Selain dipengaruhi oleh perkembangan fisik, kognitif, emosi, sosial dan moral yang pesat. Identitas diri juga dipengaruhi oleh berbagai faktor antara lain (Erickson, 1989):

1. Perkembangan Para Remaja

Menurut Erikson Proses identitas diri sudah berlangsung sejak anak mengembangkan kebutuhan akan rasa percaya (trust), otonomi diri (autonomy), rasa mampu berinisiatif (initiative), dan rasa mampu menghasilkan sesuatu (industry). Keempat komponen ini memberikan kontribusi kepada pembentukan identitas diri.

2. Pengaruh Keluarga

Keluarga yang mempunyai pola asuh yang berbeda akan mempengaruhi proses pembentukan identitas diri remaja secara berbeda pula. Contohnya, keluarga yang menerapkan pola asuh otoriter yang mana orang tua mengontrol setiap perilaku anaknya tanpa memberikan mereka kesempatan untuk mengekspresikan opini dan perasaannya akan mengembangkan identitas diri yang mengarah pada bentuk foreclosure. Sebaliknya orang tua yang permissive, hanya menyediakan sedikit pengarahan kepada anaknya, akan mengembangkan identitas diri yang mengarah pada bentuk diffuse (Santrock,1998).

Selain itu, menurut stuart, dkk orang tua yang mengembangkan sikap enabling (menerangkan, menerima, empati) akan lebih membantu remaja dalam proses pembentukan identitas dirinya dibandingkan orang tua yang mengembangkan sikap constraining (selalu menilai dan dievaluasi).

3. Pengaruh Individuasi dan Connectedness

Atmosfir hubungan keluarga akan membantu pembentukan identitas diri remaja dengan cara merangsang individualitas dan ketertarikan satu sama lain (connectedness). Individualitas menyangkut kemampuan individu dalam mengemukakan pendapatnya, perasaan bahwa dirinya berbeda dengan orang lain atau anggota keluarga yang lain.

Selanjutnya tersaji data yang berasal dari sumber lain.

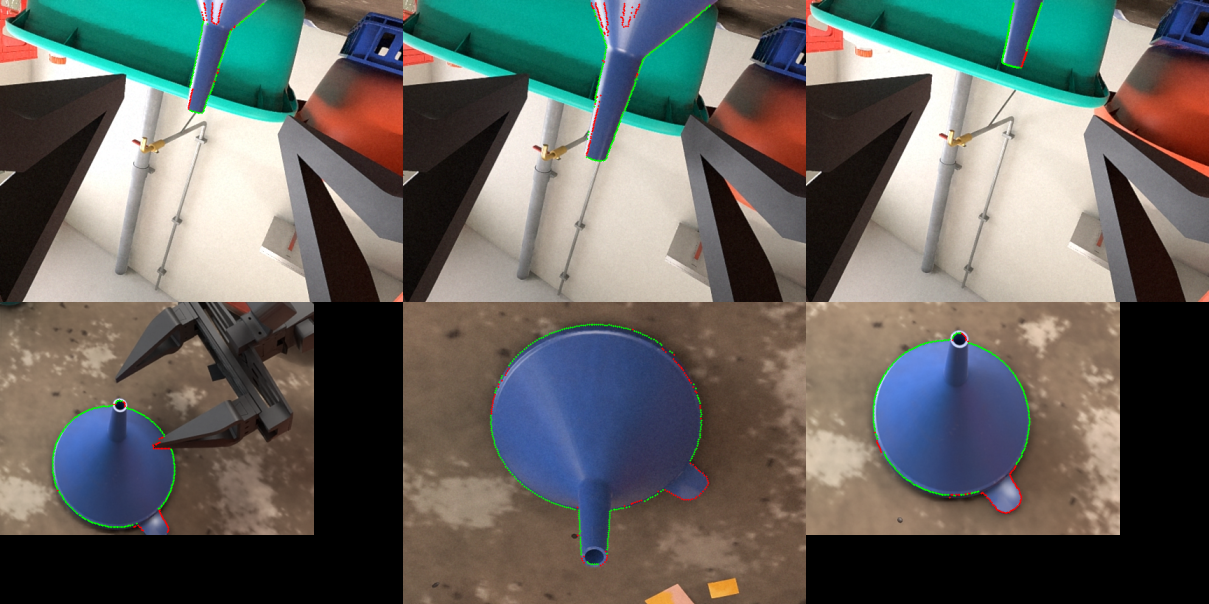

Sedangkan connectedness berkaitan dengan kebersamaan, sensitivitas, keterbukaan terhadap kritik dan aspek terhadap pendapat orang lain. Jadi keluarga yang dapat memberikan kesempatan remaja untuk mengemukakan pendapatnya dan memberikan tempat aman bagi mereka untuk mengeksplorasi lingkungan sosial yang lebih luas. Walaupun demikian, kedua komponen tersebut tidak selalu tinggi. Bila faktor individuasi lemah sedangkan faktor connectedness tinggi, maka individu akan mengembangkan identitas diri yang mengarah pada bentuk foreclosure. Sebaliknya, jika kedua faktor tersebut lemah, maka individu akan mengembangkan identitas diri yang mengarah pada bentuk diffuse.

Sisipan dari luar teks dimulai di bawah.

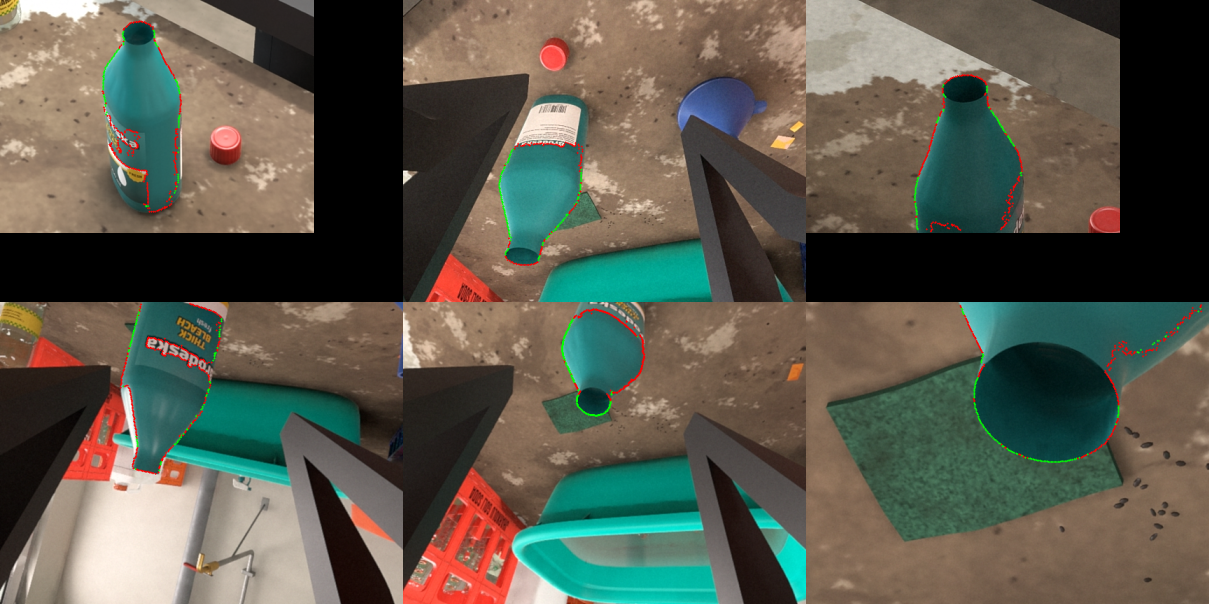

Selain faktor-faktor di atas, masih ada beberapa faktor yang turut mempengaruhi pembentukan identitas diri, antara lain: banyaknya model atau contoh, adanya permasalahan pribadi, toleransi lingkungan terhadap apa yang mereka lakukan serta umpan balik yang realistis mengenai diri mereka dari lingkungan tempat mereka berada.